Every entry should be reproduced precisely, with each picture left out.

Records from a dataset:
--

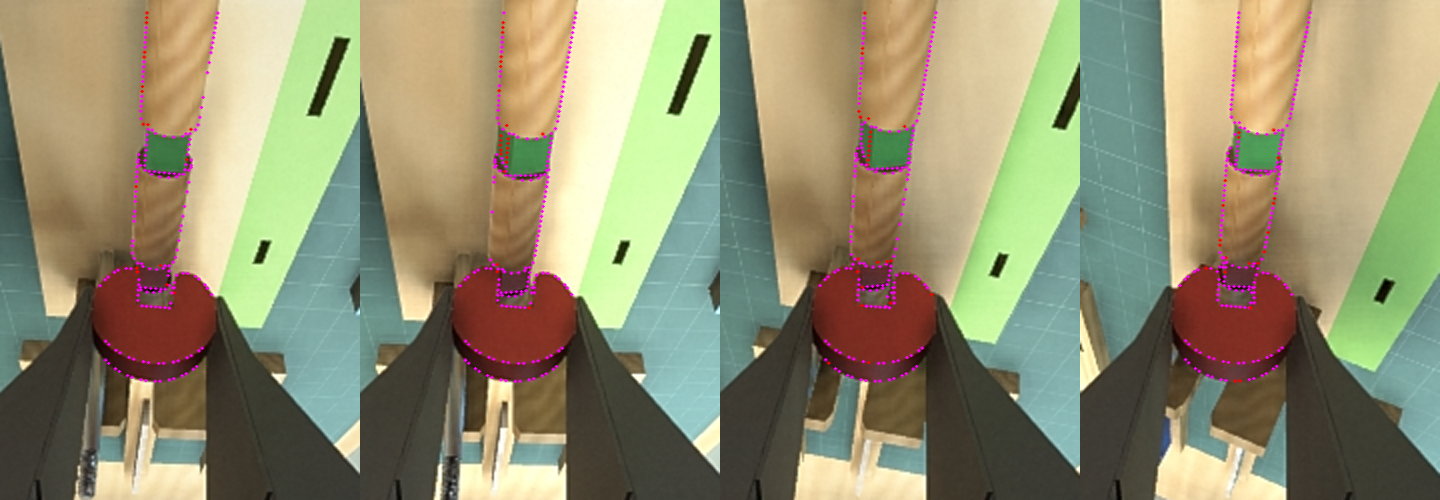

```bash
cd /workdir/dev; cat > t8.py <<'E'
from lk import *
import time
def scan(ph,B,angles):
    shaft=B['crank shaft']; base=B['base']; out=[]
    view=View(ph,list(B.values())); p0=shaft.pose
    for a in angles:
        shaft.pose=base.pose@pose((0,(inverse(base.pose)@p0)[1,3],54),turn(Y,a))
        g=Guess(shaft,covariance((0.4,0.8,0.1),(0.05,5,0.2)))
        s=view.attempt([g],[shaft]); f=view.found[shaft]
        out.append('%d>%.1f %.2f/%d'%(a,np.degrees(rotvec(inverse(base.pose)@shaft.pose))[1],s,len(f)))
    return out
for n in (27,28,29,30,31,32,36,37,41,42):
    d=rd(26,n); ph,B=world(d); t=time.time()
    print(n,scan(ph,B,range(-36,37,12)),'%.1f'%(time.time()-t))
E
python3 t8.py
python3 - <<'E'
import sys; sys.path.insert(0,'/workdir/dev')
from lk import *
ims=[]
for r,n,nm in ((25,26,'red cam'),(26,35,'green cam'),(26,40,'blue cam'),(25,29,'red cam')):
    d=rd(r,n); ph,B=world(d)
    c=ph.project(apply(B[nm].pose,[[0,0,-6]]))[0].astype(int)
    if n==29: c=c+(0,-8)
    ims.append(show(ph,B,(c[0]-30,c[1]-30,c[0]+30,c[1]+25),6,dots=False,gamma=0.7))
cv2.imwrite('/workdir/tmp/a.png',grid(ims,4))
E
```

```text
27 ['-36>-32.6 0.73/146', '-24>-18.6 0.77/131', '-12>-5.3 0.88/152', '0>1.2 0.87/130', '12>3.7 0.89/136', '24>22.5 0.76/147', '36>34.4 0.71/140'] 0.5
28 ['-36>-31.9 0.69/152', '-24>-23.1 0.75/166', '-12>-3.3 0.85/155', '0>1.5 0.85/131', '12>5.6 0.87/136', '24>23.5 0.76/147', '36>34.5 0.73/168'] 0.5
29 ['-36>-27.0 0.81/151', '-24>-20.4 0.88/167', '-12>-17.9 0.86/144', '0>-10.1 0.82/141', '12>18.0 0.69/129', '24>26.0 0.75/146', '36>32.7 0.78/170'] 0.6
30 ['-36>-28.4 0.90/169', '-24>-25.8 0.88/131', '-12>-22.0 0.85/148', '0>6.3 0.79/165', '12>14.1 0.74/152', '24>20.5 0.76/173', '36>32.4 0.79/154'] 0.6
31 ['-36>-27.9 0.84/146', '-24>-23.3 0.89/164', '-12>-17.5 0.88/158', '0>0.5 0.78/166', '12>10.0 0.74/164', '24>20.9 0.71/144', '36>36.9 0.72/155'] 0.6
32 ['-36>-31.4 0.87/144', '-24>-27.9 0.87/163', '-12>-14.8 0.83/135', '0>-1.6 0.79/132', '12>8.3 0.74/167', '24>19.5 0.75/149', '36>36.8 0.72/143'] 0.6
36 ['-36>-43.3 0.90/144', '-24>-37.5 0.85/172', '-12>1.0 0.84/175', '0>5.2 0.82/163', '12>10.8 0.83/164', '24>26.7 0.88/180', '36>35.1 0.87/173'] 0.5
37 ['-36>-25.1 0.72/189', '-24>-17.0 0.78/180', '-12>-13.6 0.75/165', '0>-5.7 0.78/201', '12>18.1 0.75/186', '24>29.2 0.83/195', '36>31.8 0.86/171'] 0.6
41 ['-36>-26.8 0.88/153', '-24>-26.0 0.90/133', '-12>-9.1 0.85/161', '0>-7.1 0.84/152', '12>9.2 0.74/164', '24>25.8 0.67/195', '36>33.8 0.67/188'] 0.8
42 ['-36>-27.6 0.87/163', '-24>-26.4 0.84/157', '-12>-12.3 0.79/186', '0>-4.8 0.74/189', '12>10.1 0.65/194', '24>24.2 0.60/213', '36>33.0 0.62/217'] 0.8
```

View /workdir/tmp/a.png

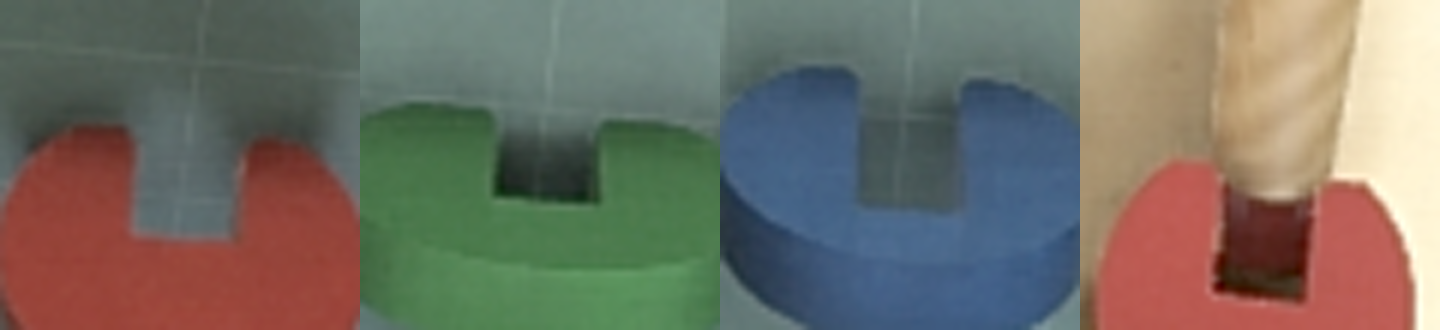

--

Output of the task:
```bash
cd /workdir/dev; cat > t8.py <<'E'
from lk import *
import time
def scan(ph,B,angles):
    shaft=B['crank shaft']; base=B['base']; out=[]
    view=View(ph,list(B.values())); p0=shaft.pose
    for a in angles:
        shaft.pose=base.pose@pose((0,(inverse(base.pose)@p0)[1,3],54),turn(Y,a))
        g=Guess(shaft,covariance((0.4,0.8,0.1),(0.05,5,0.2)))
        s=view.attempt([g],[shaft]); f=view.found[shaft]
        out.append('%d>%.1f %.2f/%d'%(a,np.degrees(rotvec(inverse(base.pose)@shaft.pose))[1],s,len(f)))
    return out
for n in (27,28,29,30,31,32,36,37,41,42):
    d=rd(26,n); ph,B=world(d); t=time.time()
    print(n,scan(ph,B,range(-36,37,12)),'%.1f'%(time.time()-t))
E
python3 t8.py
python3 - <<'E'
import sys; sys.path.insert(0,'/workdir/dev')
from lk import *
ims=[]
for r,n,nm in ((25,26,'red cam'),(26,35,'green cam'),(26,40,'blue cam'),(25,29,'red cam')):
    d=rd(r,n); ph,B=world(d)
    c=ph.project(apply(B[nm].pose,[[0,0,-6]]))[0].astype(int)
    if n==29: c=c+(0,-8)
    ims.append(show(ph,B,(c[0]-30,c[1]-30,c[0]+30,c[1]+25),6,dots=False,gamma=0.7))
cv2.imwrite('/workdir/tmp/a.png',grid(ims,4))
E
```

```text
27 ['-36>-32.6 0.73/146', '-24>-18.6 0.77/131', '-12>-5.3 0.88/152', '0>1.2 0.87/130', '12>3.7 0.89/136', '24>22.5 0.76/147', '36>34.4 0.71/140'] 0.5
28 ['-36>-31.9 0.69/152', '-24>-23.1 0.75/166', '-12>-3.3 0.85/155', '0>1.5 0.85/131', '12>5.6 0.87/136', '24>23.5 0.76/147', '36>34.5 0.73/168'] 0.5
29 ['-36>-27.0 0.81/151', '-24>-20.4 0.88/167', '-12>-17.9 0.86/144', '0>-10.1 0.82/141', '12>18.0 0.69/129', '24>26.0 0.75/146', '36>32.7 0.78/170'] 0.6
30 ['-36>-28.4 0.90/169', '-24>-25.8 0.88/131', '-12>-22.0 0.85/148', '0>6.3 0.79/165', '12>14.1 0.74/152', '24>20.5 0.76/173', '36>32.4 0.79/154'] 0.6
31 ['-36>-27.9 0.84/146', '-24>-23.3 0.89/164', '-12>-17.5 0.88/158', '0>0.5 0.78/166', '12>10.0 0.74/164', '24>20.9 0.71/144', '36>36.9 0.72/155'] 0.6
32 ['-36>-31.4 0.87/144', '-24>-27.9 0.87/163', '-12>-14.8 0.83/135', '0>-1.6 0.79/132', '12>8.3 0.74/167', '24>19.5 0.75/149', '36>36.8 0.72/143'] 0.6
36 ['-36>-43.3 0.90/144', '-24>-37.5 0.85/172', '-12>1.0 0.84/175', '0>5.2 0.82/163', '12>10.8 0.83/164', '24>26.7 0.88/180', '36>35.1 0.87/173'] 0.5
37 ['-36>-25.1 0.72/189', '-24>-17.0 0.78/180', '-12>-13.6 0.75/165', '0>-5.7 0.78/201', '12>18.1 0.75/186', '24>29.2 0.83/195', '36>31.8 0.86/171'] 0.6
41 ['-36>-26.8 0.88/153', '-24>-26.0 0.90/133', '-12>-9.1 0.85/161', '0>-7.1 0.84/152', '12>9.2 0.74/164', '24>25.8 0.67/195', '36>33.8 0.67/188'] 0.8
42 ['-36>-27.6 0.87/163', '-24>-26.4 0.84/157', '-12>-12.3 0.79/186', '0>-4.8 0.74/189', '12>10.1 0.65/194', '24>24.2 0.60/213', '36>33.0 0.62/217'] 0.8
```

View /workdir/tmp/a.png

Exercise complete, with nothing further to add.